Abendrituale schaffen Ruhe
Ein festes Abendritual kann helfen, den Tag bewusst zu beenden. Das muss nicht aufwendig sein. Eine Tasse Kräutertee, ruhige Musik, Lesen, leichte Dehnübungen oder ein kurzer Spaziergang können den Übergang in die Nacht erleichtern.
Wichtig ist, dass das Ritual zu Ihnen passt und regelmäßig wiederkehrt.
Essen, Trinken und Genussmittel beachten
Schwere Mahlzeiten kurz vor dem Schlafengehen können belasten. Auch Alkohol lässt viele Menschen zwar schneller müde werden, verschlechtert aber häufig die Schlafqualität. Koffein aus Kaffee, schwarzem Tee, grünem Tee oder Cola wirkt bei manchen bis in den Abend hinein.
Hilfreich sind:
- abends eher leicht essen
- Koffein am Nachmittag reduzieren
- Alkohol nicht als Einschlafhilfe nutzen
Achten Sie außerdem darauf, ausreichend zu trinken, aber nicht direkt vor dem Schlafengehen sehr große Mengen.

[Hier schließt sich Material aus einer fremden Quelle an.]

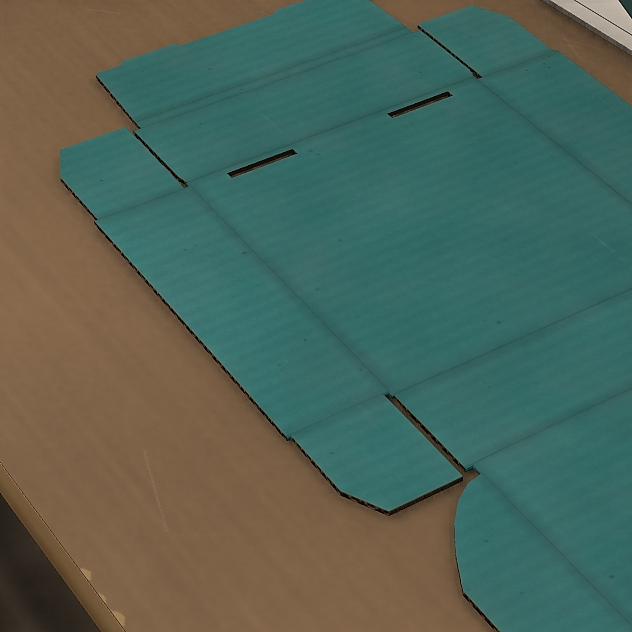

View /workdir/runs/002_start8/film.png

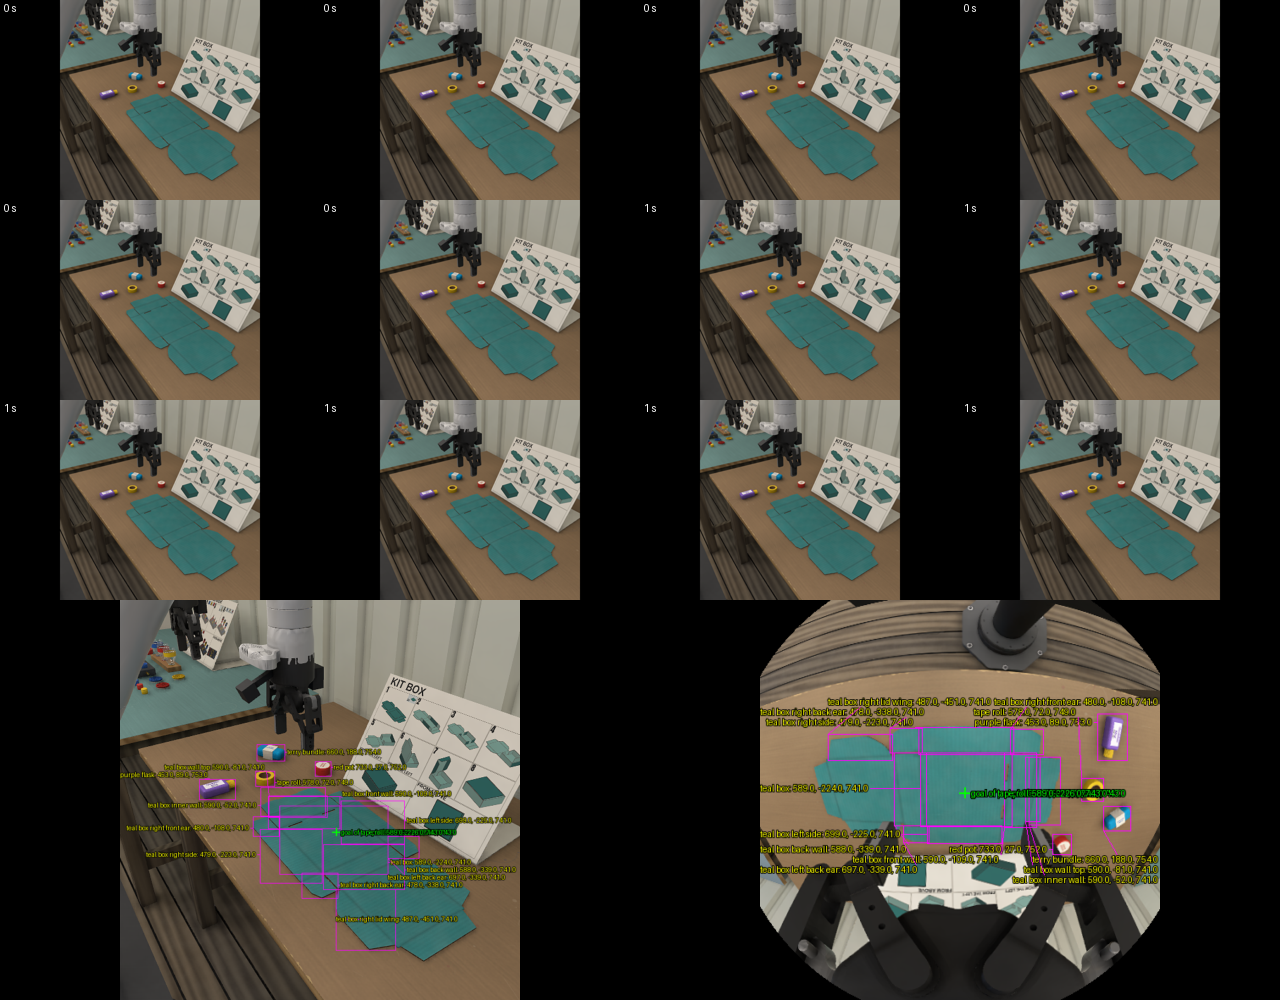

Bewegung fördert guten Schlaf
Regelmäßige Bewegung unterstützt den Schlaf. Spaziergänge, Radfahren, Schwimmen oder Gymnastik können helfen, körperliche Anspannung abzubauen. Besonders Tageslicht am Morgen oder Vormittag stabilisiert den natürlichen Rhythmus.
Intensiver Sport direkt vor dem Schlafengehen kann jedoch aktivierend wirken. Planen Sie anstrengende Einheiten lieber früher am Tag.
Grübeln im Bett vermeiden
Viele Menschen werden nachts wach und beginnen zu grübeln. Dann wird das Bett schnell zum Ort der Sorgen. Wenn Sie länger wachliegen, kann es helfen, kurz aufzustehen, etwas Ruhiges zu tun und erst zurückzugehen, wenn Sie wieder müde werden.
Legen Sie außerdem einen Notizzettel bereit. Schreiben Sie Gedanken oder Aufgaben auf, damit sie nicht ständig im Kopf kreisen.
Wann ärztlicher Rat sinnvoll ist
Gelegentliche schlechte Nächte sind normal. Wenn Schlafprobleme jedoch länger anhalten, Ihren Alltag belasten oder mit Schnarchen, Atemaussetzern, Schmerzen, starker Müdigkeit oder depressiver Stimmung verbunden sind, sollten Sie ärztlichen Rat einholen.
Auch Medikamente, hormonelle Veränderungen oder Erkrankungen können den Schlaf beeinflussen. Eine Abklärung kann helfen, die passende Unterstützung zu finden.
Fazit
Gute Schlafhygiene beginnt mit einfachen, regelmäßigen Gewohnheiten. Feste Schlafzeiten, ein ruhiges Schlafzimmer, weniger Bildschirmzeit, leichte Abendrituale, Bewegung und ein bewusster Umgang mit Koffein und Alkohol können Ihren Schlaf verbessern. Wichtig ist Geduld: Schlaf verändert sich nicht immer sofort. Wenn Sie Schritt für Schritt eine ruhigere Abendroutine entwickeln, schaffen Sie bessere Voraussetzungen für erholsame Nächte und mehr Energie am Tag.